The division consisted mainly of units which until September 1 manned Fortified Area of Wilno (Obszar Warowny Wilno), and forces of the Border Protection Corps, which guarded northeastern corner of the country. After its formation, the division joined Operational Group Wyszków.

On September 7, 1939, the division, commanded by Colonel Jarosław Szafran, was sent to the area south of Białystok, where it waited for train transports to move it westwards. On the next day however, Polish Commander in Chief Edward Śmigły-Rydz ordered the division to march to the rail junction at Czeremcha, where it boarded trains to Lwów, some 500 kilometers south (see also Battle of Lwów (1939)).

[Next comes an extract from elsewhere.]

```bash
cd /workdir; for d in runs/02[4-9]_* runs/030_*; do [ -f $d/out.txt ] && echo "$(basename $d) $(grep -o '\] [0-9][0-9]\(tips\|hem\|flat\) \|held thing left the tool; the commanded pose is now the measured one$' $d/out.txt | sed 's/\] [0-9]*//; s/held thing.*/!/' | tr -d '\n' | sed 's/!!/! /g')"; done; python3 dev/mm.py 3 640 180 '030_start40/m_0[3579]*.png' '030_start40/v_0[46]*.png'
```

By September 13, 35th Infantry Division was ready to take part in action. On the next day, it manned western line of defence of the city, and on September 15, it attacked the advancing Wehrmacht in Kortumowa Gora and Holosko. Polish attack, in which bayonets were used, halted the Germans, which had to call for artillery support. On September 18, in order to create a link with 10th Motorized Cavalry Brigade, the 35th I.D. attacked along the line Holosko – Brzuchowice. The attack began in the afternoon, and by evening, Polish forces captured complex of a sanatorium along the road to Brzuchowice. Meanwhile, however, 10th Motorized Cavalry Brigade was ordered to break through to Hungary.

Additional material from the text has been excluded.